3. A service station owner sells Firm-on-the-road tyres which are ordered from a local tyre distributor. The distributor receives tyres from two plants, A and B. When the owner of the service station receives an order from the distributor, there is a 0.5 probability that the order consists of tyres from plant A or plant B. However, the distributor will not tell the owner which plant the tyres come from. The owner knows that 20% of all tyres produced at plant A are defective, whereas only 10% of the tyres produced at plant B are defective. When an order arrives at the station, the owner is allowed to inspect it briefly. The owner takes this opportunity to inspect one tyre to see if it is defective. If the owner believes the tyre came from plant A, the order will be sent back. Using Baye’s rule, determine the posterior probability that a tyre is from plant A, given that the owner finds that it is defective.

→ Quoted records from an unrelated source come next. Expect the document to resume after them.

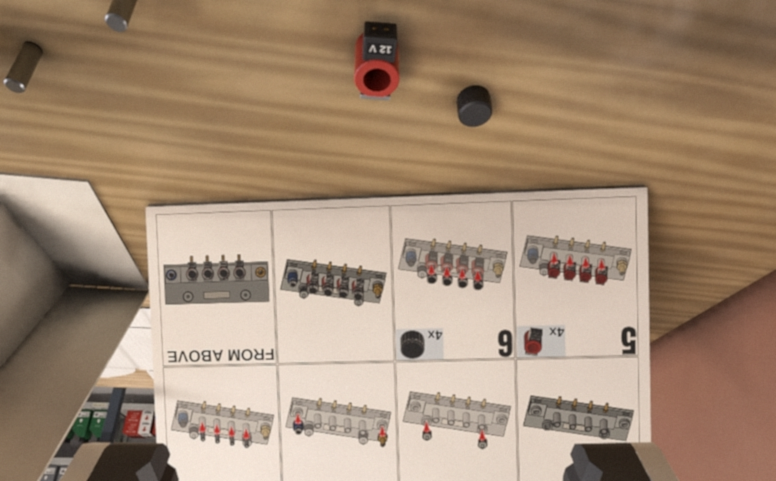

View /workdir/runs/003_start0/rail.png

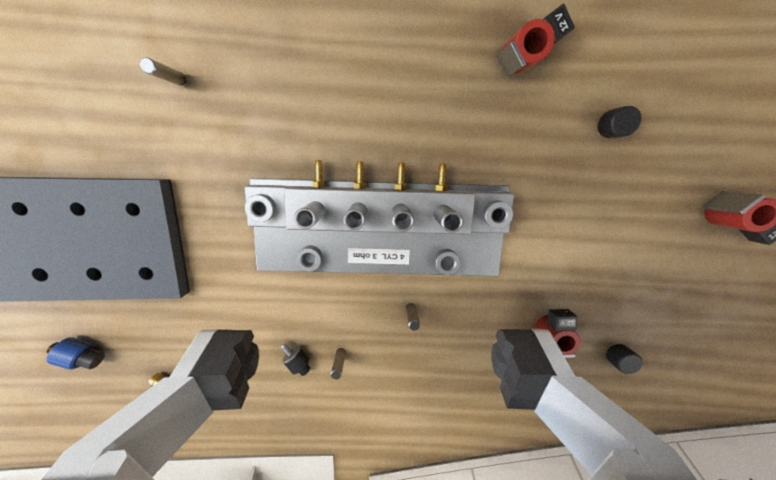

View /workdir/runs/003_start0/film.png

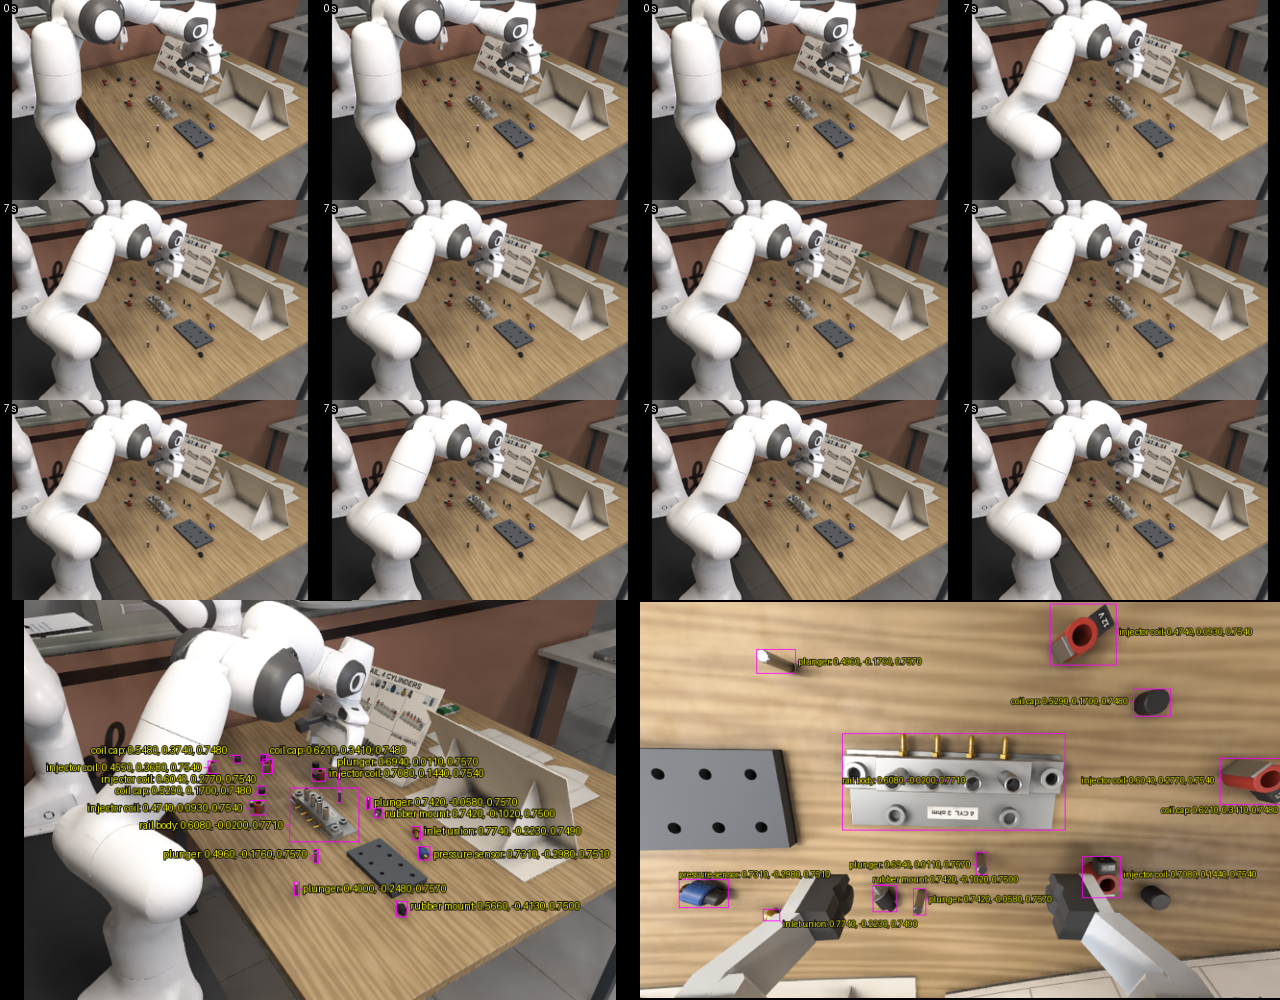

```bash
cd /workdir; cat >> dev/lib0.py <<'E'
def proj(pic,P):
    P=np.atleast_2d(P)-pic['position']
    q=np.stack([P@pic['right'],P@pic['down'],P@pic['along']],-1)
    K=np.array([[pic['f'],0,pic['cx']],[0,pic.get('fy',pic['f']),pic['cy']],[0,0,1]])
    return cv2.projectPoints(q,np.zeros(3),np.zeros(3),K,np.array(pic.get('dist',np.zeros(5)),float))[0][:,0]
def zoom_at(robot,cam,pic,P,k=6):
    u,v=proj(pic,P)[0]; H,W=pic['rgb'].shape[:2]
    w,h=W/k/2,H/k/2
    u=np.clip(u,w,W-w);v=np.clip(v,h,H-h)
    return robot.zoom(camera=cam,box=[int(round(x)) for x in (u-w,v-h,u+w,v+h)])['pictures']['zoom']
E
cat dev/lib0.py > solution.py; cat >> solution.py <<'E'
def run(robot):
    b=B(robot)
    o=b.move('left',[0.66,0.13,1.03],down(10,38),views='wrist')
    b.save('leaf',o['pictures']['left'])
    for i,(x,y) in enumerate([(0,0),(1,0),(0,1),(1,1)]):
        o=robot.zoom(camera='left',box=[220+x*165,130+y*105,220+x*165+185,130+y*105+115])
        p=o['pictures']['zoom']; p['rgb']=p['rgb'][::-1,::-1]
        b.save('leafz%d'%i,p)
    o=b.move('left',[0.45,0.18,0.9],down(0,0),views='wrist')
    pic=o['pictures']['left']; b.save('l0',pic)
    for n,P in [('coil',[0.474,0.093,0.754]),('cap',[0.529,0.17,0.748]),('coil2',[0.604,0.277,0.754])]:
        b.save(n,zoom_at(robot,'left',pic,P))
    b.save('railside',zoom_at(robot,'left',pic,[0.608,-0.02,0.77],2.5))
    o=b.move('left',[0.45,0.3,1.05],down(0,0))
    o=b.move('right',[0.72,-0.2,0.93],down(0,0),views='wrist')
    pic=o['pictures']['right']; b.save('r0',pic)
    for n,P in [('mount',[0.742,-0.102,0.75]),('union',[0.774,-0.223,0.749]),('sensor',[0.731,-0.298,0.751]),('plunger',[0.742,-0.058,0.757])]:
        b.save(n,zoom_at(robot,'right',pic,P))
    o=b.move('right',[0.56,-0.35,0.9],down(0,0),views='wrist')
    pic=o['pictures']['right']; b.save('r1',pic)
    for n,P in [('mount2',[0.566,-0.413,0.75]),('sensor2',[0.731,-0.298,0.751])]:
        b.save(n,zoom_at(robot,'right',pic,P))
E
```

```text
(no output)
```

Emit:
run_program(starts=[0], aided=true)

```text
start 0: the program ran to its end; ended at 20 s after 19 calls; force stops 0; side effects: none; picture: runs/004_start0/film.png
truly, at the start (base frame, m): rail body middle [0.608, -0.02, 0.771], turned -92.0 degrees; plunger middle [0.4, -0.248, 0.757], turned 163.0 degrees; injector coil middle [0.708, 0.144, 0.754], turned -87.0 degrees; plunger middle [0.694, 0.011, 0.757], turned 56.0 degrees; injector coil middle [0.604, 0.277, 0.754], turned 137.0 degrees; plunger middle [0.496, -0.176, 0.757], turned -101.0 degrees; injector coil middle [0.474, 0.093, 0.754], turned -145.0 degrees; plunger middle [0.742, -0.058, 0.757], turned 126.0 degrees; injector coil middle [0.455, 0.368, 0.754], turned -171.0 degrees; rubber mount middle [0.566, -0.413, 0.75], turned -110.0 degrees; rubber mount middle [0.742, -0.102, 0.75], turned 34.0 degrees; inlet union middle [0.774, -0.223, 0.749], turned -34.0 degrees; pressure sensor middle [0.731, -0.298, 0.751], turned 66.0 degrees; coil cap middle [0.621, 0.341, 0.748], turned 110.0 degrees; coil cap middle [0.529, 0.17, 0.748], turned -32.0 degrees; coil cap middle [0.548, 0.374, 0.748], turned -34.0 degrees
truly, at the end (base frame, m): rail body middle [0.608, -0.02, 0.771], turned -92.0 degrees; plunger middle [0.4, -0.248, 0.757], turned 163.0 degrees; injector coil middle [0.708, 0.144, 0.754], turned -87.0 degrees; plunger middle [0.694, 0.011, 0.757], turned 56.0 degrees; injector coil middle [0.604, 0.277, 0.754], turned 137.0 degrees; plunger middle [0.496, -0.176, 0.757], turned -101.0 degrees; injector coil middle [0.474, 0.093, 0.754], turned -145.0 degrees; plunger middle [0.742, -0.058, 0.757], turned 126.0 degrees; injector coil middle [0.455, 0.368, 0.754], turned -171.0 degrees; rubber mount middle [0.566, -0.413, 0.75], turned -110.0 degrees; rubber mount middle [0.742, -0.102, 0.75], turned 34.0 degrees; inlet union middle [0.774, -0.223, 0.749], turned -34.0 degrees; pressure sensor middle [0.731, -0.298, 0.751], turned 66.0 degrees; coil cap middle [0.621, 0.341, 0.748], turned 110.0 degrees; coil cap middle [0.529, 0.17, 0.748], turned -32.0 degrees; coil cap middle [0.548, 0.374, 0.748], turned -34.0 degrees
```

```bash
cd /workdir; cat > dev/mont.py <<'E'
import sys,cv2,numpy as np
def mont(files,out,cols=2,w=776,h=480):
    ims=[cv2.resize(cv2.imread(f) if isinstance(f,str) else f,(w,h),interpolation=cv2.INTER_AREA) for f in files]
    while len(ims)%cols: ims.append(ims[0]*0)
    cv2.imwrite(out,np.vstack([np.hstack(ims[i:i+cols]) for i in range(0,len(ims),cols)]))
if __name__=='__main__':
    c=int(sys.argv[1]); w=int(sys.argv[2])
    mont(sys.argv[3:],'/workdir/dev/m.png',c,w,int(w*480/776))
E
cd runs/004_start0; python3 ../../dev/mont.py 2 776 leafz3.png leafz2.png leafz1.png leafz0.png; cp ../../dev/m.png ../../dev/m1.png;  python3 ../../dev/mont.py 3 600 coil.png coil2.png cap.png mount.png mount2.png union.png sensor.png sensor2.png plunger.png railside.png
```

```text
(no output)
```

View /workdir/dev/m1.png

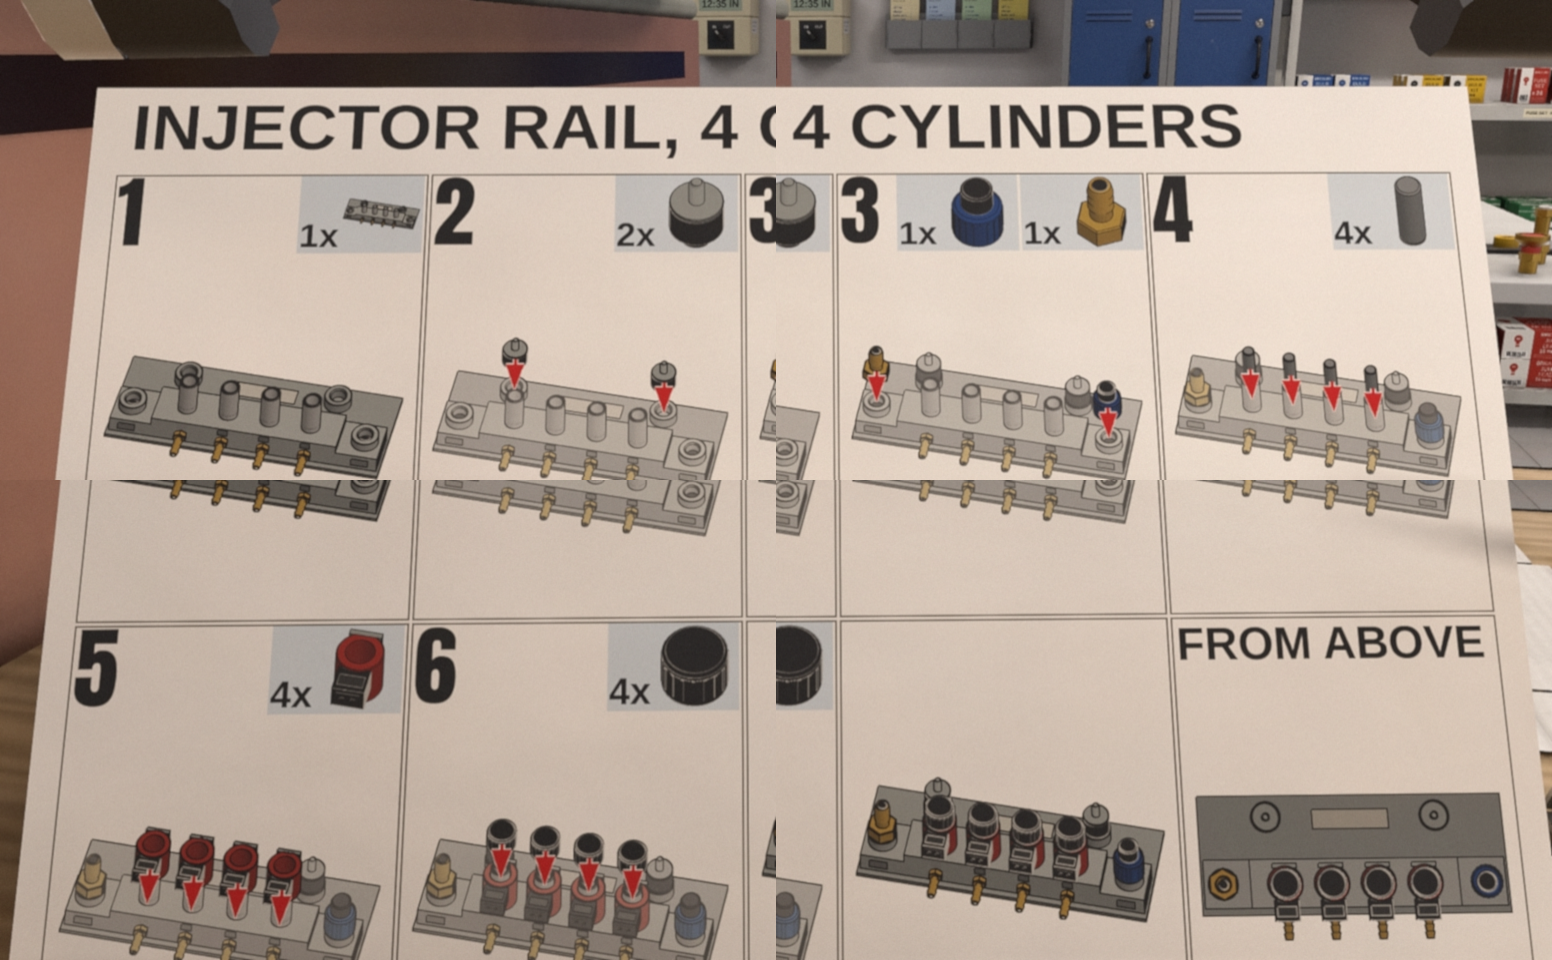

To determine the posterior probability that a tyre is from plant A, given that the owner finds it defective, we can use Bayes' Rule.

Let's define the following events:
A: The tyre is from plant A.
B: The tyre is from plant B.
D: The tyre is defective.

We are given the following probabilities:
P(A) = 0.5 (probability that the order consists of tyres from plant A or plant B)
P(B) = 0.5 (probability that the order consists of tyres from plant A or plant B)
P(D|A) = 0.2 (probability that a tyre is defective given that it is from plant A)
P(D|B) = 0.1 (probability that a tyre is defective given that it is from plant B)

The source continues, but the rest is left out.